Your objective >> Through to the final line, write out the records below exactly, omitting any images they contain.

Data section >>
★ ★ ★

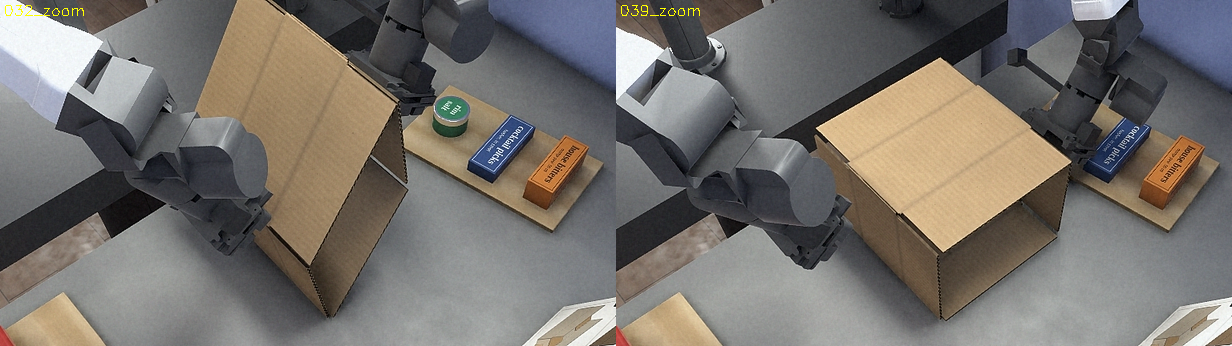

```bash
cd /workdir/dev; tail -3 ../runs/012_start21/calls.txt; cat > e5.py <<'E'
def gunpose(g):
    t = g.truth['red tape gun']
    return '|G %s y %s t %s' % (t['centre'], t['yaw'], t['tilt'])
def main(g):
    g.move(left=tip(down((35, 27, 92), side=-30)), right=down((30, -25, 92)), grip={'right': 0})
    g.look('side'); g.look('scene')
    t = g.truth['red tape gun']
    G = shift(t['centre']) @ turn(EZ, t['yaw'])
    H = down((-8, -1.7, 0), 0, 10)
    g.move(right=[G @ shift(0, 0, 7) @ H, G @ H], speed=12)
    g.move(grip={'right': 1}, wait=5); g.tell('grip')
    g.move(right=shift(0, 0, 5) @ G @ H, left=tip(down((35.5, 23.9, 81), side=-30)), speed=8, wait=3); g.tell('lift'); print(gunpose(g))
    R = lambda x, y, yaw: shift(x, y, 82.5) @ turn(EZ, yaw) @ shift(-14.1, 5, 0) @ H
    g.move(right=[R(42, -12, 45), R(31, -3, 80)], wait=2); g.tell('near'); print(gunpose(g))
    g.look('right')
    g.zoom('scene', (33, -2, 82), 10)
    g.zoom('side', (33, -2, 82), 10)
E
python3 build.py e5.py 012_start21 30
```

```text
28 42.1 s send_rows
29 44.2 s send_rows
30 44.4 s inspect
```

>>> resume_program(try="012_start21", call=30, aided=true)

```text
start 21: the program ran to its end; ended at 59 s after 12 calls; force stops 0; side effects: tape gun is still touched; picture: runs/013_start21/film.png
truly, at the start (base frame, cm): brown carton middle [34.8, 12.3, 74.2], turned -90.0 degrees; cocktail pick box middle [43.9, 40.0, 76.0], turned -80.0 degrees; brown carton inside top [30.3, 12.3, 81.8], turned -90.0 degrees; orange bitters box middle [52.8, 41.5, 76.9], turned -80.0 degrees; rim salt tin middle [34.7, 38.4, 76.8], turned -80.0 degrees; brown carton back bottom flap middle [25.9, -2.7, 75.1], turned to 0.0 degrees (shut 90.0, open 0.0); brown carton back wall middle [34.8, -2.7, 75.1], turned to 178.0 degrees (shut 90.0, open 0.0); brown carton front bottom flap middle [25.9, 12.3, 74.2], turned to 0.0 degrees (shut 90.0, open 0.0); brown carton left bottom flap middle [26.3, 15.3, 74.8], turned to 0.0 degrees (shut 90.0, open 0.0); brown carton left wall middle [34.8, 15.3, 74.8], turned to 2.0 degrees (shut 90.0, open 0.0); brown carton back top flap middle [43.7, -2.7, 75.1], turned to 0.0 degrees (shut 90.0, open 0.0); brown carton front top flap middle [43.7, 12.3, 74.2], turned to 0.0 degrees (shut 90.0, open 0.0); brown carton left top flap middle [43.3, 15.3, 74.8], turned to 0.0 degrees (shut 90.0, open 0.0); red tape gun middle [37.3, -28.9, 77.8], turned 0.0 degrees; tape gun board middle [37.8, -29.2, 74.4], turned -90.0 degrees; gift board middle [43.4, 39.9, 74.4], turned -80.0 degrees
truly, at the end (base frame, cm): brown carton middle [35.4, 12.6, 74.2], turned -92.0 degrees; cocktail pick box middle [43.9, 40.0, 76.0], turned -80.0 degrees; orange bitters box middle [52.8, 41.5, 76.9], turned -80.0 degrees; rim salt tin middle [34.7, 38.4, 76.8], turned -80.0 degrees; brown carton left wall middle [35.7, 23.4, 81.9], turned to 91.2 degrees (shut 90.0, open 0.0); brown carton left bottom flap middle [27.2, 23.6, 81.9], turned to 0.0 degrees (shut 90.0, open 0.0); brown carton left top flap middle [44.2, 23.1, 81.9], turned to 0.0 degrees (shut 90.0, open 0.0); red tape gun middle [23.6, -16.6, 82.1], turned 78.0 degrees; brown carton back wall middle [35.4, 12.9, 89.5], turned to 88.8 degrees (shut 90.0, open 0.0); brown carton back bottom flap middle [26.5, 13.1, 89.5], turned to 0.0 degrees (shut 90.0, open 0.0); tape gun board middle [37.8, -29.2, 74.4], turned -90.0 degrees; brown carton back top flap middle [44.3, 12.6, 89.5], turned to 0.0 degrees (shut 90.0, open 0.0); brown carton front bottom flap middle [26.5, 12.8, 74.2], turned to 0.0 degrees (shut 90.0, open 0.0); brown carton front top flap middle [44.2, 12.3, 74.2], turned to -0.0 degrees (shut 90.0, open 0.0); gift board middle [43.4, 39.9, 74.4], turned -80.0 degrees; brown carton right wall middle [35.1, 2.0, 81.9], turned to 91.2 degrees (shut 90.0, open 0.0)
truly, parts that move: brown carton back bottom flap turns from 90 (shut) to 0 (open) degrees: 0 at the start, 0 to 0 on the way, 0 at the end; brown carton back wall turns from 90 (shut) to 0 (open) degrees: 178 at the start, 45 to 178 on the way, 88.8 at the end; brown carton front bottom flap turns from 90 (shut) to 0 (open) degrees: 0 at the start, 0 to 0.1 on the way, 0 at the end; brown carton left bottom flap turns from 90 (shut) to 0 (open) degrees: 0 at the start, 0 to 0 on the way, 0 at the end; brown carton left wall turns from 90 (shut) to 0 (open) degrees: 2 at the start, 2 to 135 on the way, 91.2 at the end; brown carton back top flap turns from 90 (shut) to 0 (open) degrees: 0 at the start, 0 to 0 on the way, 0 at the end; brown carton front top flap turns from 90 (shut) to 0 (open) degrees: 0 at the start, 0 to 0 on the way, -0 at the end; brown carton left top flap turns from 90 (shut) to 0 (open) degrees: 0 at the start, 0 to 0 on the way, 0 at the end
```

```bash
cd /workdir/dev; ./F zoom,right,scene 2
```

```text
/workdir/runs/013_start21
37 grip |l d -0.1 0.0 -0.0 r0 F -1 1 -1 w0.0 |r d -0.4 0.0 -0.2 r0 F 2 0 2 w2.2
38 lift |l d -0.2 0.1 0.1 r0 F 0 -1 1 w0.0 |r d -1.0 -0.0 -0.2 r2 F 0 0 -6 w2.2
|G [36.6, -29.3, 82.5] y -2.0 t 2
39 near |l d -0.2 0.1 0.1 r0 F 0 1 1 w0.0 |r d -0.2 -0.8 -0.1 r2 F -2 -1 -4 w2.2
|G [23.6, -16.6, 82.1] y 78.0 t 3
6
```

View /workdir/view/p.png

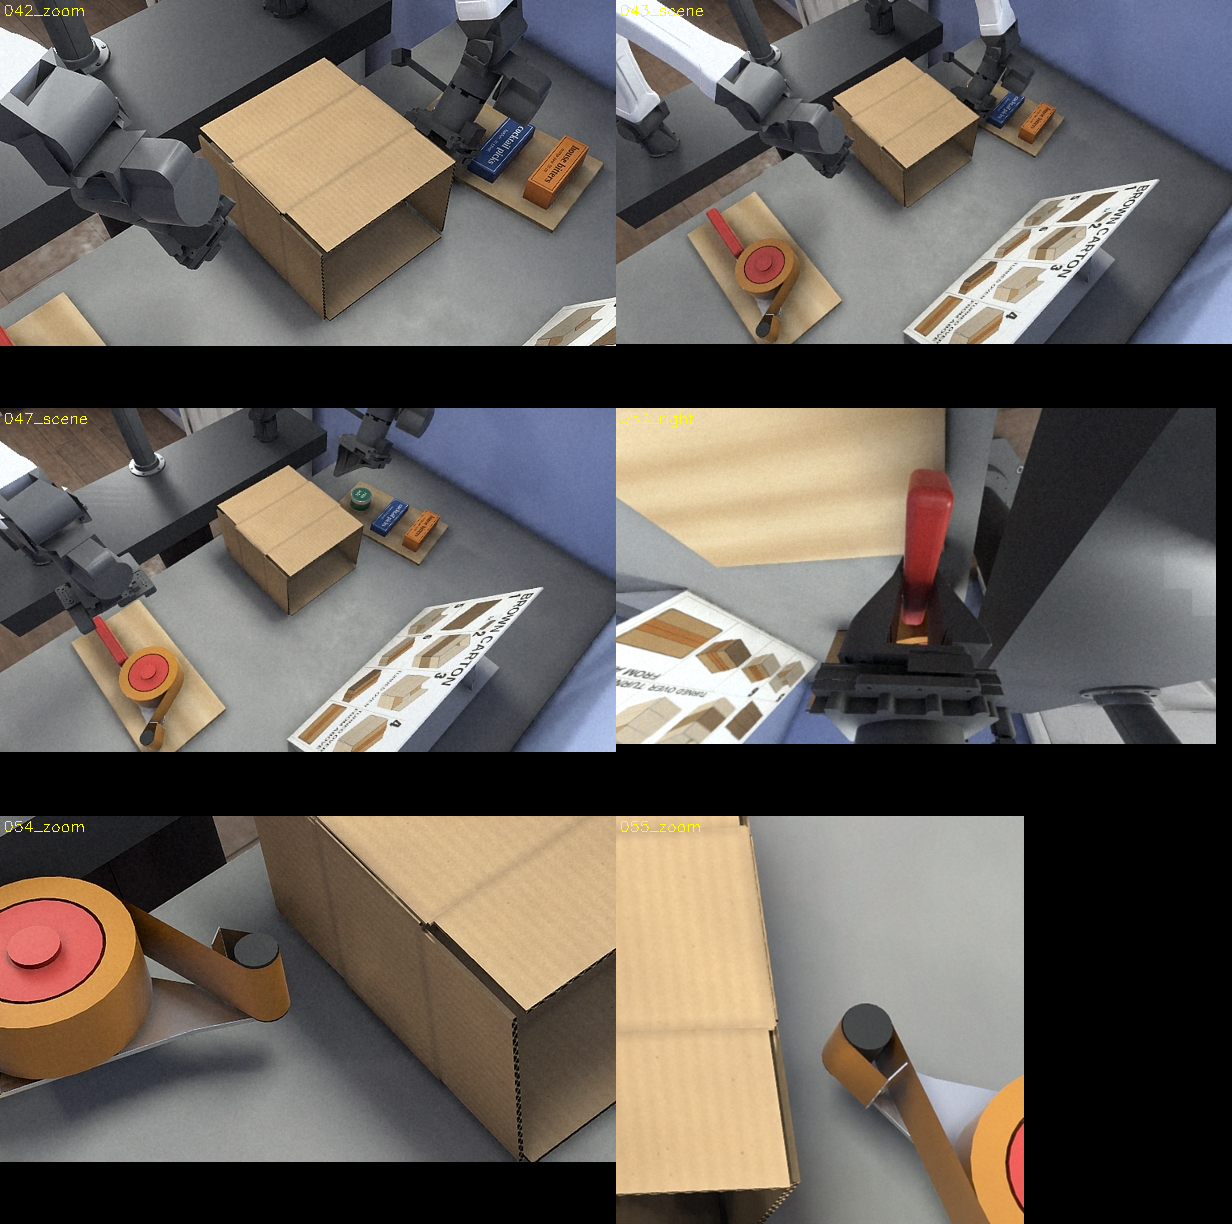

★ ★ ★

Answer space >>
```bash
cd /workdir/dev; tail -3 ../runs/012_start21/calls.txt; cat > e5.py <<'E'
def gunpose(g):
    t = g.truth['red tape gun']
    return '|G %s y %s t %s' % (t['centre'], t['yaw'], t['tilt'])
def main(g):
    g.move(left=tip(down((35, 27, 92), side=-30)), right=down((30, -25, 92)), grip={'right': 0})
    g.look('side'); g.look('scene')
    t = g.truth['red tape gun']
    G = shift(t['centre']) @ turn(EZ, t['yaw'])
    H = down((-8, -1.7, 0), 0, 10)
    g.move(right=[G @ shift(0, 0, 7) @ H, G @ H], speed=12)
    g.move(grip={'right': 1}, wait=5); g.tell('grip')
    g.move(right=shift(0, 0, 5) @ G @ H, left=tip(down((35.5, 23.9, 81), side=-30)), speed=8, wait=3); g.tell('lift'); print(gunpose(g))
    R = lambda x, y, yaw: shift(x, y, 82.5) @ turn(EZ, yaw) @ shift(-14.1, 5, 0) @ H
    g.move(right=[R(42, -12, 45), R(31, -3, 80)], wait=2); g.tell('near'); print(gunpose(g))
    g.look('right')
    g.zoom('scene', (33, -2, 82), 10)
    g.zoom('side', (33, -2, 82), 10)
E
python3 build.py e5.py 012_start21 30
```

```text
28 42.1 s send_rows
29 44.2 s send_rows
30 44.4 s inspect
```

>>> resume_program(try="012_start21", call=30, aided=true)

```text
start 21: the program ran to its end; ended at 59 s after 12 calls; force stops 0; side effects: tape gun is still touched; picture: runs/013_start21/film.png
truly, at the start (base frame, cm): brown carton middle [34.8, 12.3, 74.2], turned -90.0 degrees; cocktail pick box middle [43.9, 40.0, 76.0], turned -80.0 degrees; brown carton inside top [30.3, 12.3, 81.8], turned -90.0 degrees; orange bitters box middle [52.8, 41.5, 76.9], turned -80.0 degrees; rim salt tin middle [34.7, 38.4, 76.8], turned -80.0 degrees; brown carton back bottom flap middle [25.9, -2.7, 75.1], turned to 0.0 degrees (shut 90.0, open 0.0); brown carton back wall middle [34.8, -2.7, 75.1], turned to 178.0 degrees (shut 90.0, open 0.0); brown carton front bottom flap middle [25.9, 12.3, 74.2], turned to 0.0 degrees (shut 90.0, open 0.0); brown carton left bottom flap middle [26.3, 15.3, 74.8], turned to 0.0 degrees (shut 90.0, open 0.0); brown carton left wall middle [34.8, 15.3, 74.8], turned to 2.0 degrees (shut 90.0, open 0.0); brown carton back top flap middle [43.7, -2.7, 75.1], turned to 0.0 degrees (shut 90.0, open 0.0); brown carton front top flap middle [43.7, 12.3, 74.2], turned to 0.0 degrees (shut 90.0, open 0.0); brown carton left top flap middle [43.3, 15.3, 74.8], turned to 0.0 degrees (shut 90.0, open 0.0); red tape gun middle [37.3, -28.9, 77.8], turned 0.0 degrees; tape gun board middle [37.8, -29.2, 74.4], turned -90.0 degrees; gift board middle [43.4, 39.9, 74.4], turned -80.0 degrees
truly, at the end (base frame, cm): brown carton middle [35.4, 12.6, 74.2], turned -92.0 degrees; cocktail pick box middle [43.9, 40.0, 76.0], turned -80.0 degrees; orange bitters box middle [52.8, 41.5, 76.9], turned -80.0 degrees; rim salt tin middle [34.7, 38.4, 76.8], turned -80.0 degrees; brown carton left wall middle [35.7, 23.4, 81.9], turned to 91.2 degrees (shut 90.0, open 0.0); brown carton left bottom flap middle [27.2, 23.6, 81.9], turned to 0.0 degrees (shut 90.0, open 0.0); brown carton left top flap middle [44.2, 23.1, 81.9], turned to 0.0 degrees (shut 90.0, open 0.0); red tape gun middle [23.6, -16.6, 82.1], turned 78.0 degrees; brown carton back wall middle [35.4, 12.9, 89.5], turned to 88.8 degrees (shut 90.0, open 0.0); brown carton back bottom flap middle [26.5, 13.1, 89.5], turned to 0.0 degrees (shut 90.0, open 0.0); tape gun board middle [37.8, -29.2, 74.4], turned -90.0 degrees; brown carton back top flap middle [44.3, 12.6, 89.5], turned to 0.0 degrees (shut 90.0, open 0.0); brown carton front bottom flap middle [26.5, 12.8, 74.2], turned to 0.0 degrees (shut 90.0, open 0.0); brown carton front top flap middle [44.2, 12.3, 74.2], turned to -0.0 degrees (shut 90.0, open 0.0); gift board middle [43.4, 39.9, 74.4], turned -80.0 degrees; brown carton right wall middle [35.1, 2.0, 81.9], turned to 91.2 degrees (shut 90.0, open 0.0)
truly, parts that move: brown carton back bottom flap turns from 90 (shut) to 0 (open) degrees: 0 at the start, 0 to 0 on the way, 0 at the end; brown carton back wall turns from 90 (shut) to 0 (open) degrees: 178 at the start, 45 to 178 on the way, 88.8 at the end; brown carton front bottom flap turns from 90 (shut) to 0 (open) degrees: 0 at the start, 0 to 0.1 on the way, 0 at the end; brown carton left bottom flap turns from 90 (shut) to 0 (open) degrees: 0 at the start, 0 to 0 on the way, 0 at the end; brown carton left wall turns from 90 (shut) to 0 (open) degrees: 2 at the start, 2 to 135 on the way, 91.2 at the end; brown carton back top flap turns from 90 (shut) to 0 (open) degrees: 0 at the start, 0 to 0 on the way, 0 at the end; brown carton front top flap turns from 90 (shut) to 0 (open) degrees: 0 at the start, 0 to 0 on the way, -0 at the end; brown carton left top flap turns from 90 (shut) to 0 (open) degrees: 0 at the start, 0 to 0 on the way, 0 at the end
```

```bash
cd /workdir/dev; ./F zoom,right,scene 2
```

```text
/workdir/runs/013_start21
37 grip |l d -0.1 0.0 -0.0 r0 F -1 1 -1 w0.0 |r d -0.4 0.0 -0.2 r0 F 2 0 2 w2.2
38 lift |l d -0.2 0.1 0.1 r0 F 0 -1 1 w0.0 |r d -1.0 -0.0 -0.2 r2 F 0 0 -6 w2.2
|G [36.6, -29.3, 82.5] y -2.0 t 2
39 near |l d -0.2 0.1 0.1 r0 F 0 1 1 w0.0 |r d -0.2 -0.8 -0.1 r2 F -2 -1 -4 w2.2
|G [23.6, -16.6, 82.1] y 78.0 t 3
6
```

View /workdir/view/p.png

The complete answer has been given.